Simone Veil. Nous avons tous déjà entendu son nom, mais il ne se limite pas à la égalisation de l’avortement. Peu de personnes connaissent son passé et le reste de ses combats pour la dignité humaine. Certes, ce fut une femme politique, mais ce fut surtout une femme courageuse qui a su démuseler la parole au sujet des atrocités de la Shoah. La dignité, une qualité qui se manifeste dès ses 16 ans lors de sa déportation à Auschwitz, lui servira de ligne de conduite pour le restant de sa vie. Comme mentionné au cours de plusieurs entrevues, la déshumanisation de la déportation, le travail forcé et la violence qu’elle a subis dans les camps déclenche une sensibilité et un besoin vital de garantir à tous le même droit à la dignité, y compris les orphelins, les prisonniers et les malades.
Réalisé par Olivier Dahan, Simone, le voyage du Siècle retrace la vie de Simone Veil en s’inspirant de quatre livres autobiographiques ; Mes combats, Les hommes aussi s’en souviennent, Une jeunesse au temps de la Shoah et Une vie.

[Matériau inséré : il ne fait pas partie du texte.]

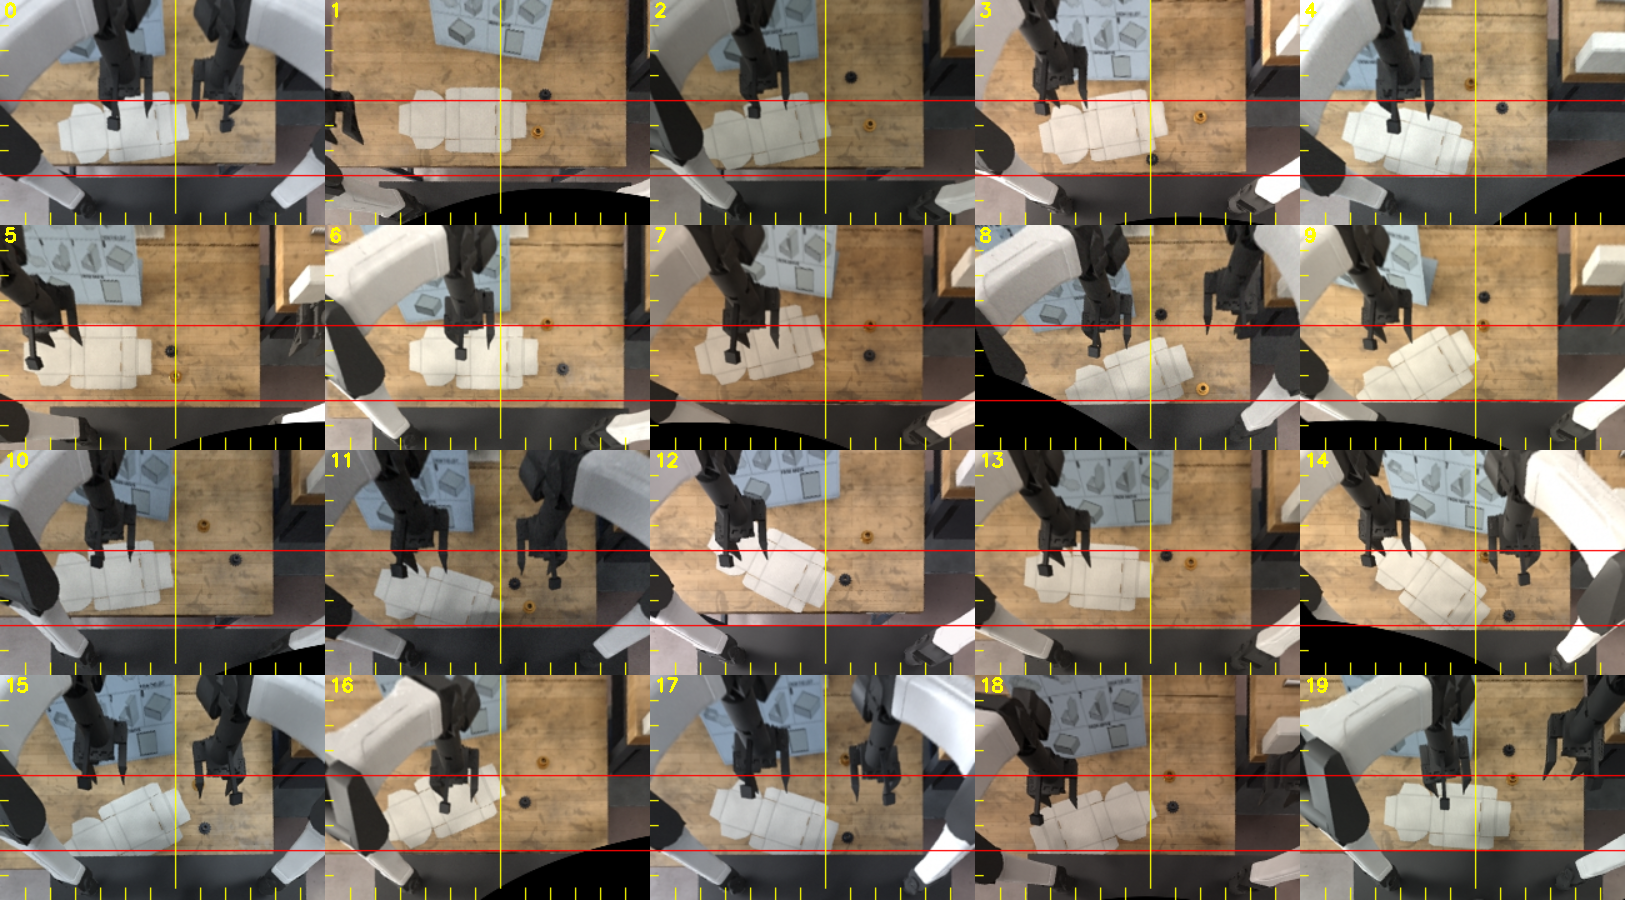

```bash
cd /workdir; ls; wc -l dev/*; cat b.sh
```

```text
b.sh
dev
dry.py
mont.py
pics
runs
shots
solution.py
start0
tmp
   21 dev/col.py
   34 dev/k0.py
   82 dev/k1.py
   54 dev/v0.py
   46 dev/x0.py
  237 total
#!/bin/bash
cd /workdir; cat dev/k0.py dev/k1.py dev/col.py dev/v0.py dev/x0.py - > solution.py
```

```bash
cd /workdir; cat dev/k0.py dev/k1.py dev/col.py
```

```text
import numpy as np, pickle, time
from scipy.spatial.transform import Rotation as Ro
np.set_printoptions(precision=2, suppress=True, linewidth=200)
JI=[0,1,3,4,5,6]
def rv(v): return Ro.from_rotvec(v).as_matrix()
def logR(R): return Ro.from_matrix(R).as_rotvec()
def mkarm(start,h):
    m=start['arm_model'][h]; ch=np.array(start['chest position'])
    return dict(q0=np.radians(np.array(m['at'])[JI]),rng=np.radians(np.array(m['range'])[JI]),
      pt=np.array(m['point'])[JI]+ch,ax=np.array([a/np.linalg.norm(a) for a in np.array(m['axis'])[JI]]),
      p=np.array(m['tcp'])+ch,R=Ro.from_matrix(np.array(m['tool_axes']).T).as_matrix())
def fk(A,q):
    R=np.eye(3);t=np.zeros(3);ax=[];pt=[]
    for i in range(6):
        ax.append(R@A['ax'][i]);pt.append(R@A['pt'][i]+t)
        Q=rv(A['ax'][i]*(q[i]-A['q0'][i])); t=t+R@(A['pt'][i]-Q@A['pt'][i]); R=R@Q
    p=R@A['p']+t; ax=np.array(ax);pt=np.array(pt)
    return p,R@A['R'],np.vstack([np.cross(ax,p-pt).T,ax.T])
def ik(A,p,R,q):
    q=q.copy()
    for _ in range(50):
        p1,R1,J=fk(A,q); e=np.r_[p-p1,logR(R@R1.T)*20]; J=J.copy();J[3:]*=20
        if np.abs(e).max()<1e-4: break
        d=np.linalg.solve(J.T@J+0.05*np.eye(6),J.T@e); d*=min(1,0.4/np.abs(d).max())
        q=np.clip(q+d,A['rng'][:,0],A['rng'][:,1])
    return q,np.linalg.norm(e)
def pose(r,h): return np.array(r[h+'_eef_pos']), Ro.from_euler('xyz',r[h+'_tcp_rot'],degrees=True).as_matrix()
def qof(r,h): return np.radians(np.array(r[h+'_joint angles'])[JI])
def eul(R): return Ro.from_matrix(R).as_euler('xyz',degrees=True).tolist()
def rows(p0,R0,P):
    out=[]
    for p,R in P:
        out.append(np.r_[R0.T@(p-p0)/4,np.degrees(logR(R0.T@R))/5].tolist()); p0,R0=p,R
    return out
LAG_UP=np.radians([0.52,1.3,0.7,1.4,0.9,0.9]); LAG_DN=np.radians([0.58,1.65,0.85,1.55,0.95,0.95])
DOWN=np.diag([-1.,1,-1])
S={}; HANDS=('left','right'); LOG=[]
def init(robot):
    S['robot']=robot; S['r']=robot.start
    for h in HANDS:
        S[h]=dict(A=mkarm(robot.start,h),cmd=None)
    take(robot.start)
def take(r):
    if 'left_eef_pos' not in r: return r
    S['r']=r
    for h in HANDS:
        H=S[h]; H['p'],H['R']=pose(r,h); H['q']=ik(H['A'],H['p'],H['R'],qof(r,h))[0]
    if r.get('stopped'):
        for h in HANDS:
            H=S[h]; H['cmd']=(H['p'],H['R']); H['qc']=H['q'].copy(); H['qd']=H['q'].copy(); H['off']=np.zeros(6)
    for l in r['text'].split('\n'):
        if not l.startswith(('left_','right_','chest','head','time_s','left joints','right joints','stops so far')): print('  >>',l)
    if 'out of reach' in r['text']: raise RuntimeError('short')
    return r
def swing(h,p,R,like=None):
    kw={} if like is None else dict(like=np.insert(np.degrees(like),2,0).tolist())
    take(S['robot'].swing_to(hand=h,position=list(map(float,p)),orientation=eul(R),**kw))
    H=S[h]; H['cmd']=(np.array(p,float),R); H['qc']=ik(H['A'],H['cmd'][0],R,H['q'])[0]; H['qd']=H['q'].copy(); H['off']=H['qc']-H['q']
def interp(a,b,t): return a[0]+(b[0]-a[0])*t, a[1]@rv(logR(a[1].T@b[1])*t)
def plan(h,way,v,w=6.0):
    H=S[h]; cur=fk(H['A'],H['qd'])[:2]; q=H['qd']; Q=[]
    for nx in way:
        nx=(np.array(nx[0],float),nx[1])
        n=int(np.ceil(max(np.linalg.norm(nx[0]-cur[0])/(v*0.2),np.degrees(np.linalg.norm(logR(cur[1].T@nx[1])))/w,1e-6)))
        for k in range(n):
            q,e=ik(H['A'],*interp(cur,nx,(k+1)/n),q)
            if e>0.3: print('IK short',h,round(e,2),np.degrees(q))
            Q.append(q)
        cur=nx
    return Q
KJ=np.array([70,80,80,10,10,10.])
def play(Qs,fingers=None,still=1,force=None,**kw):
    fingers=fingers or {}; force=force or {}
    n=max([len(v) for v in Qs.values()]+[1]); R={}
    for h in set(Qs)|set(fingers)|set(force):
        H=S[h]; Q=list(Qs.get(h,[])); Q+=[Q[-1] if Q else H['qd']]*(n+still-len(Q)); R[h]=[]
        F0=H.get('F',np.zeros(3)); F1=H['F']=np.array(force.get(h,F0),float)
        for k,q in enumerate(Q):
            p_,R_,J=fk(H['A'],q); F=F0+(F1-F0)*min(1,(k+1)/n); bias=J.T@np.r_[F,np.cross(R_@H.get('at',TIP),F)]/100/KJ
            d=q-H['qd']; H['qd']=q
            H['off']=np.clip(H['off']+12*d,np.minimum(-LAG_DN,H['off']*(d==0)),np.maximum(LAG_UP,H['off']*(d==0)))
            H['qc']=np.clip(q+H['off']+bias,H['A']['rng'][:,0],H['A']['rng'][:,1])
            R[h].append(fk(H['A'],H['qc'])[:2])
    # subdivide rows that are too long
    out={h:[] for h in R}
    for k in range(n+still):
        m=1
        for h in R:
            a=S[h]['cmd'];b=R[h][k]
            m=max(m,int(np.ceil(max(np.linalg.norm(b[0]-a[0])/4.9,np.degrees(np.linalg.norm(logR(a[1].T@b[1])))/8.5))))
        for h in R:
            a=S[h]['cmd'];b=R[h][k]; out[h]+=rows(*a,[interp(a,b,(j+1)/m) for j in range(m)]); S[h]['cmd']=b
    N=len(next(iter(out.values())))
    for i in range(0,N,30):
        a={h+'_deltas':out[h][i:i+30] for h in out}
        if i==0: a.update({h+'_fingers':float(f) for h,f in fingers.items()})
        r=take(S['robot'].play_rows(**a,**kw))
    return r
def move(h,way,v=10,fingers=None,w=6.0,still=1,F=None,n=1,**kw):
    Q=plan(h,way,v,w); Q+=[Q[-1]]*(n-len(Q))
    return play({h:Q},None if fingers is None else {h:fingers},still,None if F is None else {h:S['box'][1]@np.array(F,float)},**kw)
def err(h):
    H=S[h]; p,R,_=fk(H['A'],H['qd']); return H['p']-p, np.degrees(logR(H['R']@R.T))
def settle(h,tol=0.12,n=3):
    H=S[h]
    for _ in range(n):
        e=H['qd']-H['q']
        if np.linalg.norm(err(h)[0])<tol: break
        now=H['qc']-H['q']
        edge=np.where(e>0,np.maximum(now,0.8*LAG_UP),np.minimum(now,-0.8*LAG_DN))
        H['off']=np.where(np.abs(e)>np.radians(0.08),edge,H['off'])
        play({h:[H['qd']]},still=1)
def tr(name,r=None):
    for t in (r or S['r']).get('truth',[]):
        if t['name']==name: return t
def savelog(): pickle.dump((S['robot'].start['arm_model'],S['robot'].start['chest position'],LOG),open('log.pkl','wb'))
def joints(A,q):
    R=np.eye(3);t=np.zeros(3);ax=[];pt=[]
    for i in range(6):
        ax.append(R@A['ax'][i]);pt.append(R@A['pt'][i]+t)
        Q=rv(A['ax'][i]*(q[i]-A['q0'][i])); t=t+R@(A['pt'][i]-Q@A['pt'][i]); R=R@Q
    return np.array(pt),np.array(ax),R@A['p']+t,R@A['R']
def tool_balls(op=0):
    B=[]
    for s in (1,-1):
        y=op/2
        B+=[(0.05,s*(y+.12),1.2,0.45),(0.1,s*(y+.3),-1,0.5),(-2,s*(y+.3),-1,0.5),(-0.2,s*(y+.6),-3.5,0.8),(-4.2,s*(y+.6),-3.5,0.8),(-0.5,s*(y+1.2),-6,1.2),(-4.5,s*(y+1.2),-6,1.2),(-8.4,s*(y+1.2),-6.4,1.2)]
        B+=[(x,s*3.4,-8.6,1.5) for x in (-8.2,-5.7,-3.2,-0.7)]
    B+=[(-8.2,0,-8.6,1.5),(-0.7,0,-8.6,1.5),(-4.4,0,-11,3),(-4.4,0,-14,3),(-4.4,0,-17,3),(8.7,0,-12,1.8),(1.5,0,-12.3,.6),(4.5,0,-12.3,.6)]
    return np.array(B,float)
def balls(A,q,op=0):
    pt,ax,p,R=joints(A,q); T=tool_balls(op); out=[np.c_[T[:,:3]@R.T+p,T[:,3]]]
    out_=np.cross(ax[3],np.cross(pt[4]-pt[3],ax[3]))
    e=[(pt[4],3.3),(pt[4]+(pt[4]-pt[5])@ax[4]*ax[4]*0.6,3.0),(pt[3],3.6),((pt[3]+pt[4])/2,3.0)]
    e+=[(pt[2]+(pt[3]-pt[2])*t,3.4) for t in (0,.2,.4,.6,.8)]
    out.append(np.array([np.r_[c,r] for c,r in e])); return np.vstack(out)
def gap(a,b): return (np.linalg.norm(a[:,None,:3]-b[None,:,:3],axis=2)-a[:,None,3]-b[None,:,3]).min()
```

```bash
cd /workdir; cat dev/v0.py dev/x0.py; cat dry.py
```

Le réalisateur français s’attaque à sa troisième figure féminine célèbre, après avoir abordé les vies d’Edith Piaf et de Grace Kelly. Au commencement de son engagement politique, Simone Veil est incarnée par Elsa Zylberstein, également coproductrice. L’actrice dit vouloir rendre hommage à son père et sa grand-mère juive qui ont tous deux subi l’horreur de la Shoah. Le réalisateur a choisi de mettre en avant des facettes de Simone Veil encore trop méconnues du public comme sa défense du droit à l’éducation avec la mise en place de bibliothèques en prison et du respect des enfants en pouponnières, le tout montrant le caractère actuel de ces combats aujourd’hui. La scène qui m’a particulièrement touchée, mais qui m’a surtout montrée la sincérité de Simone Veil, est sa visite à un malade du SIDA au centre hospitalier. Au lieu de faire semblant de parler aux malades – comme cela lui était demandé par la chaîne télévisée – elle s’indigne et demande à passer du temps avec le malade. On la voit parler en toute simplicité, émue et outrée par le non-respect accordé aux personnes séropositives. La maigreur, la mise à l’écart par la société semble lui rappeler son passé en tant que juive dans les camps et elle prononcera plus tard une réponse au SIDA qui sera « humaniste ou ne sera pas ». Elle s’est rendue proche de ceux qui souffraient, les discriminés.
« Ce film est un voyage de combats qui dépassent les frontières »
Simone, le voyage du siècle est un film plus accessible qu’une série de livres biographiques, qui permet d’en savoir plus sur une femme dont nous avons encore beaucoup à apprendre.
C’est avant tout un film inspirant, qui partage une force, qui prend aux tripes pour dire aux spectateurs « réveillez-vous ! ». En parlant de son passé, de la Shoah, des horreurs humaines, elle laisse une empreinte profonde sur la société française. Ce film est un voyage de combats qui dépassent les frontières : c’est un voyage à travers les générations, toutes marquées par l’éloquence, le courage, la persévérance et l’empathie de Simone Veil. Elle a été un exemple pour nos grands-mères et nos mères et c’est cette transmission intergénérationnelle qui mérite d’être notée. J’ai trouvé le jeu de Rebecca Marder particulièrement touchant lorsque, juste après son accouchement, elle annonce à son mari son désir de poursuivre ses études et de devenir avocate malgré l’arrivée au monde de leurs enfants. Sa ténacité dans sa vie professionelle et son dévouement à sa famille ne manquent pas, elle montre un modèle de femme, de mère capable de mener une grande carrière à une époque où l’on n’y croyait pas encore. Ayant regardé ce film aux côtés de ma mère, cet exemple de féminisme et d’humanisme a provoqué chez moi de puissantes émotions, une sorte de courage mélangé d’espoir. Pendant 20 ans après le retour de Simone Veil en France, il était impossible de parler de l’Holocauste. C’est ce silence, ce déni de la douleur qui est représenté à l’écran afin de faire passer un message : ne pas négliger le récit des rescapés. Mais qu’avons-nous réellement retenu ? En observant de loin le génocide des Ouïgours en Chine, la montée de l’antisémitisme de Kanye West, les débats sur l’avortement au États-Unis ou encore en subissant le pouvoir totalitaire de Vladimir Poutine, pouvons-nous affirmer avoir tiré les leçons du 20e siècle ?
Ce film apporte une réflexion nécessaire, il aborde des sujets lourds, durs, mais cette transmission en image est indispensable. C’est une manière accessible de rentrer dans l’histoire, peu importe la génération face à l’écran.